These basic insights provide a context for the findings to be described
below, generated in my role as a psychoanalytic observer without religious bias, pro or contra, relying upon the safeguards offered by the
adaptive approach to minimize distortive countertransference-based
influences (Langs, 2004a, 2006).
Some Initial Considerations
Based on my supervisory and personal clinical experiences and compared to the impression I have derived from the literature, I would
state that manifest religious and spiritual themes and direct allusions to
God appear far less often in the free associations of patients in adaptive
psychotherapy than they seem to under other definitions of psychoanalytic treatment. Direct references to God and broader, God-related
transformational experiences are especially uncommon in my experience. When religious imagery does emerge, it tends to come from religiously inclined patients; they are extremely rare in those not so inclined. Privately, a therapist, including adaptive therapists, may have
their own personal religious preferences, but these are not shared with
the patient.

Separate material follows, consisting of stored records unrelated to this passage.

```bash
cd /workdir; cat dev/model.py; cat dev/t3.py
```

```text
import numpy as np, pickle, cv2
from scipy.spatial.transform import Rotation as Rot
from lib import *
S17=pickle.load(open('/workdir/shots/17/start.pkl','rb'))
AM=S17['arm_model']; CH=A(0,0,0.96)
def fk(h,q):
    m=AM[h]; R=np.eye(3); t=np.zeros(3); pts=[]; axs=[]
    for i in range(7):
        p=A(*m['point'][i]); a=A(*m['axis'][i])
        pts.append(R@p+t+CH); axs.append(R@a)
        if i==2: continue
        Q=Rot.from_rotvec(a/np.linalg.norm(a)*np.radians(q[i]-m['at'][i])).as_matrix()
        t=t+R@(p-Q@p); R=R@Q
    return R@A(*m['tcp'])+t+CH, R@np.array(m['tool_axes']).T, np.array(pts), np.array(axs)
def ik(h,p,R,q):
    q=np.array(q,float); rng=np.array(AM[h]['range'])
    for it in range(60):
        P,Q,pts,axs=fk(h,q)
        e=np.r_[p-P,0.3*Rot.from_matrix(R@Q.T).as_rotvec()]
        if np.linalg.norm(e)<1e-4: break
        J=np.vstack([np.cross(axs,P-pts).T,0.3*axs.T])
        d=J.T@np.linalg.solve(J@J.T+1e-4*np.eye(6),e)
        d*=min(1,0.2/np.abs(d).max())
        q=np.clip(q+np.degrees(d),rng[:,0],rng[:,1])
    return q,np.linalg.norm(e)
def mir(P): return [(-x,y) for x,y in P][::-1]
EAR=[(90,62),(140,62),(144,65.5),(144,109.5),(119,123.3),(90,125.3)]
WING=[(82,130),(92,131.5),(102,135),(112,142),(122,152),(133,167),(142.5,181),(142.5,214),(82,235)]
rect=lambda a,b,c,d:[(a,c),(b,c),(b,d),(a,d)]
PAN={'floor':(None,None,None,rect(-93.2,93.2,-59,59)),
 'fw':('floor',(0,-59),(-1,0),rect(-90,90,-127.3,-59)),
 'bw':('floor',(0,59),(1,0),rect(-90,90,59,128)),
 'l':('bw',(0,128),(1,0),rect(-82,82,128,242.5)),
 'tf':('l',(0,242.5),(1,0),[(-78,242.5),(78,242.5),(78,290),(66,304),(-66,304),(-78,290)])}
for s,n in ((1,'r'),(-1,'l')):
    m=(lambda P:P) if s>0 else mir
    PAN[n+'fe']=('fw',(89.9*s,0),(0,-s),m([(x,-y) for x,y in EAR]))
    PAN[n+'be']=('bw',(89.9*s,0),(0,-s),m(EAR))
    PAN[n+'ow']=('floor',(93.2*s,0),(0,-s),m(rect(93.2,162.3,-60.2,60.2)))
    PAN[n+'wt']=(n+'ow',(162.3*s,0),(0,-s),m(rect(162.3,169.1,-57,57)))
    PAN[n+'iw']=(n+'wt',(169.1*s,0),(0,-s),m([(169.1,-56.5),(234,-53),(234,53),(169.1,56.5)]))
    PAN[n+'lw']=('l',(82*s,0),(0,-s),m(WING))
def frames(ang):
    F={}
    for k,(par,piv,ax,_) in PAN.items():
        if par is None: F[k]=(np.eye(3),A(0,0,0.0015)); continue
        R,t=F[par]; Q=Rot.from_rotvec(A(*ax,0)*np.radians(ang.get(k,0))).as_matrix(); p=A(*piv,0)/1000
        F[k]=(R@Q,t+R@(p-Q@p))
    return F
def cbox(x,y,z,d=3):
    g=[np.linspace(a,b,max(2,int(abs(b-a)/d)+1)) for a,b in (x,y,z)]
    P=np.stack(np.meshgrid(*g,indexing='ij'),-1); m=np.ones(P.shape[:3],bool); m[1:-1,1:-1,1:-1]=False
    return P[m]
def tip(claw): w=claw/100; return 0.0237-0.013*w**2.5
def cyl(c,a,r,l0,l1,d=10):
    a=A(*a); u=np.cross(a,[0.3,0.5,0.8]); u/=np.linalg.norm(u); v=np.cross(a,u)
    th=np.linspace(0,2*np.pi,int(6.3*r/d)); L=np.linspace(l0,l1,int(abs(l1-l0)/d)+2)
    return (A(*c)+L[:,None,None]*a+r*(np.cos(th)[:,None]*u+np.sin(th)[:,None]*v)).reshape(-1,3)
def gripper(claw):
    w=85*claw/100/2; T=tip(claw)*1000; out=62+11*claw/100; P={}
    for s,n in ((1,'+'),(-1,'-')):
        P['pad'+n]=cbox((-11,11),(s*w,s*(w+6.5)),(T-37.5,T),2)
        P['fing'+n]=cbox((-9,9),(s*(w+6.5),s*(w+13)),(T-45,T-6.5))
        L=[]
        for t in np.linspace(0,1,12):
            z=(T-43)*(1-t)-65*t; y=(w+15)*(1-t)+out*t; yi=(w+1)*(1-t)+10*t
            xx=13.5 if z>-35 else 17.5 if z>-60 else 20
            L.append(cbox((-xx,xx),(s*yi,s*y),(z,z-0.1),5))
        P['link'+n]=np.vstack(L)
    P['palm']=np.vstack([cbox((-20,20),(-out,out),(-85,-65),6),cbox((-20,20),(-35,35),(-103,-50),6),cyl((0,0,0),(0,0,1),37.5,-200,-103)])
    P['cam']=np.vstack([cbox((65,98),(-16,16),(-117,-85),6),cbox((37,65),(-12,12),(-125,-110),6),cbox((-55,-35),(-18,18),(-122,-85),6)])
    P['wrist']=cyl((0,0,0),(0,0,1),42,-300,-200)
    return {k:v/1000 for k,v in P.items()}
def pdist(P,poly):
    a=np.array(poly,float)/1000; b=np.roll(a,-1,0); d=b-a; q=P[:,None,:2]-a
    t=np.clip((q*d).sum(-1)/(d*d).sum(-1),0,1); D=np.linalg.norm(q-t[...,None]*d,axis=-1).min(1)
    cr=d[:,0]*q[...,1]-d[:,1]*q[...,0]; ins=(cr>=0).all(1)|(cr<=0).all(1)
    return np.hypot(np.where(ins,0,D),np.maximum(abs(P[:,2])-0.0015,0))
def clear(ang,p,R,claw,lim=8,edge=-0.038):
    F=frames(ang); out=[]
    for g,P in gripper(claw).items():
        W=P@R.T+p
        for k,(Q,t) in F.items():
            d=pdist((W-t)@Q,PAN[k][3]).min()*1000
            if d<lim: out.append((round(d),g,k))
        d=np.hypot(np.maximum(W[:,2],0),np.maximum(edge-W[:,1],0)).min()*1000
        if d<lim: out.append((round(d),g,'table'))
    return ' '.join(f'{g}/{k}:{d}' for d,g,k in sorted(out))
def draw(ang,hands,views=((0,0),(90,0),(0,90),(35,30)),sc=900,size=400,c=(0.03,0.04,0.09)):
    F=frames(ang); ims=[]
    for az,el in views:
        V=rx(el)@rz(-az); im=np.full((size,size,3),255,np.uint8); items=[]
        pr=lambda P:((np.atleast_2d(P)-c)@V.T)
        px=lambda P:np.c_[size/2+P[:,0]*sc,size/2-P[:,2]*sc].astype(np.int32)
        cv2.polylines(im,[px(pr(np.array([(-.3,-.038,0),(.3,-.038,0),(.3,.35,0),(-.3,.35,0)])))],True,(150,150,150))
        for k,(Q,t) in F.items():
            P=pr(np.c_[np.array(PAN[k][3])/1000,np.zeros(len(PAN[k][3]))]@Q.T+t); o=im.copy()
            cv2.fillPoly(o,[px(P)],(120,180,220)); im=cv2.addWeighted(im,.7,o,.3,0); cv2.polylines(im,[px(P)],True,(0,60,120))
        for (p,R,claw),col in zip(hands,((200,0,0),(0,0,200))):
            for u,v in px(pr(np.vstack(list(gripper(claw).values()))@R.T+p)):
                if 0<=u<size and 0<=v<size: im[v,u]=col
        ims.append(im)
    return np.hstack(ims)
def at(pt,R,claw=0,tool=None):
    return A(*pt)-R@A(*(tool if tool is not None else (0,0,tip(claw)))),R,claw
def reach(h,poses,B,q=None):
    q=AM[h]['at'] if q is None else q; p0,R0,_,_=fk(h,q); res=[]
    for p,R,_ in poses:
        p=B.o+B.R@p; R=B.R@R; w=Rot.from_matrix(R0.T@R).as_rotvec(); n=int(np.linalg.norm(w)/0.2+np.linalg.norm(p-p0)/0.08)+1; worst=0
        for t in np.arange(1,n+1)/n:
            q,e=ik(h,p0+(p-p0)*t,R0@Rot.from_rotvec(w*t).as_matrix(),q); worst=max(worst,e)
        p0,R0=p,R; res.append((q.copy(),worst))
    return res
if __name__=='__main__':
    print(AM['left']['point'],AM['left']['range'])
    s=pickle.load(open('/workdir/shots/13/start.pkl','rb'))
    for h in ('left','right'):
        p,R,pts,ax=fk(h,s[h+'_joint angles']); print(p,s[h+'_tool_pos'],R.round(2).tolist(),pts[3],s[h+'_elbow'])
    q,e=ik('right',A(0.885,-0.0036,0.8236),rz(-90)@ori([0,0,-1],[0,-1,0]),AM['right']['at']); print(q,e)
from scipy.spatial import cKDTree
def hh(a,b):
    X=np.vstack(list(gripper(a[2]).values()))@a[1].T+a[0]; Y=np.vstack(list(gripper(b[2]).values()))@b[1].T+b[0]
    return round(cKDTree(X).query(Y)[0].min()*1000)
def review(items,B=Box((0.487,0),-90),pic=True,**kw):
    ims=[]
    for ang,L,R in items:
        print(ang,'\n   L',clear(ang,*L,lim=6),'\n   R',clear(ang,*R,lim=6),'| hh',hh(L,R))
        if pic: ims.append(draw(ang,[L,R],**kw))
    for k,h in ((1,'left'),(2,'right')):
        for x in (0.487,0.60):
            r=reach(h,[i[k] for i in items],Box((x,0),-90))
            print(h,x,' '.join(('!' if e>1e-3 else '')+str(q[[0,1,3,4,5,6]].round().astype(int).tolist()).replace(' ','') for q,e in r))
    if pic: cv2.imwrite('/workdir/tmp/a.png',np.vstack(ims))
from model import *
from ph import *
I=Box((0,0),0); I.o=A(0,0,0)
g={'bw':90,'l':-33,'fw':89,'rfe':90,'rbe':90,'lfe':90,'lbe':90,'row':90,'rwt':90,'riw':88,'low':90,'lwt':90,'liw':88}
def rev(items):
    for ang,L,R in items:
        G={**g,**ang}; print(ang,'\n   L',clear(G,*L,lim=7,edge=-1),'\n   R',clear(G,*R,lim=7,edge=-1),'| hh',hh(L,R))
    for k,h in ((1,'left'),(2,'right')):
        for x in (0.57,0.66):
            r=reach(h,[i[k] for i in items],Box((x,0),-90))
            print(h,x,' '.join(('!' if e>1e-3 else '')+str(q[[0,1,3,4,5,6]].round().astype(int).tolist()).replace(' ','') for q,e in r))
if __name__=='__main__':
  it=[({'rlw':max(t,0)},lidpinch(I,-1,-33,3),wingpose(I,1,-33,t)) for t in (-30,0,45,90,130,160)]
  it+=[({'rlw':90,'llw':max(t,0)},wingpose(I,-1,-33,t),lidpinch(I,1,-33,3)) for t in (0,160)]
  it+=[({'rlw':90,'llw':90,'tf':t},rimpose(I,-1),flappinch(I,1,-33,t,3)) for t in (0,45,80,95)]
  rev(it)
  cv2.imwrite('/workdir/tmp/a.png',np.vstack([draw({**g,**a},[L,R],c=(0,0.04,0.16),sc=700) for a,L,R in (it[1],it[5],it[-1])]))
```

I have worked with many nonbelieving therapists, and I
have supervised a handful of adaptationally oriented therapists with
strong convictions regarding the existence of a transcendental God.
Their religious orientation was revealed mainly through coincidental
discussions at times of personal contact; it was not elicited during their
supervisory work because it is not seen as relevant to the role requirements of an adaptive therapist and was not expected to exert a palpable
effect on how these therapists did psychotherapy.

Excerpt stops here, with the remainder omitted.